Essentially, I look for repetitive tasks that require intervention and write a cron script/program to take care of the problem. 24x7 is not that unusual but most of the machines have very limited tasks and logins. That makes sysadmin easier too.
I see that I am one of the fortunate few that has the luxury of a two hour window in the evening on a daily basis for system maint.
I have to give credit to my DBA for that!
As we are not a 24x7 shop (yet) I have decided to reboot the system monthly on the first Sunday. We run Informix and Peoplesoft and this combination can take its toll on the system so the periodic reboots should make my life a bit easier.

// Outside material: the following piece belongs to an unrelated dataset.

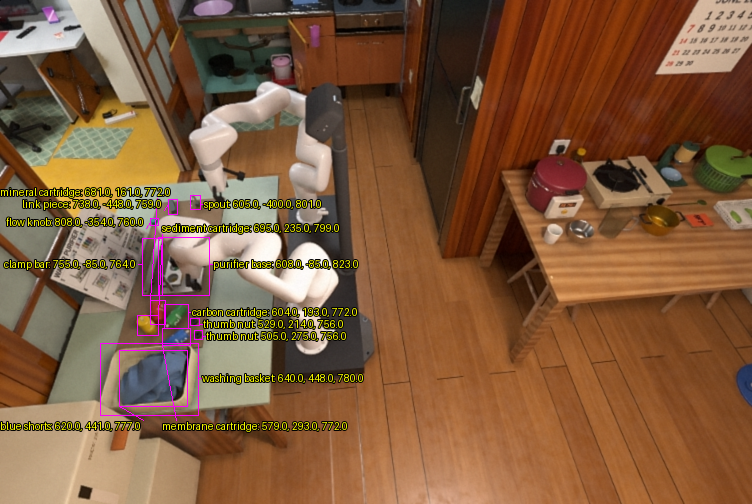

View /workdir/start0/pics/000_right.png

Man did you get some varied responces to that question, or what? I just wanted to add two cents and give my spin on the subject. I boot my two K370s weekly on Saturday at 18:00 with a cron command. I have a text pager the I send a message to through a mailx in the script when the machine comes down and then back up. This is also handy if the machine should boot after hours for some reason. The cron job looks like
1 18 * * 6 /usr/sbin/shutdown.sh >> /dev/null 2>&1
one minute after, 6 PM, all days, all month days, Saturday, the pipe kills the output.
The script shutdown.sh contains
/usr/sbin/shutdown -r -y now
/usr/bin/mailx -s "ServerX is comming down" pager#@something.somewhere.com
< /dev/null
run the shutdown command with the -r, reboot option -y, to continue and now! Run a script during boot to send the message:
/usr/bin/mailx -s "ServerX is up" pager#@something.somewhere.com
< /dev/null
This could be an email address as well. Hope this helps!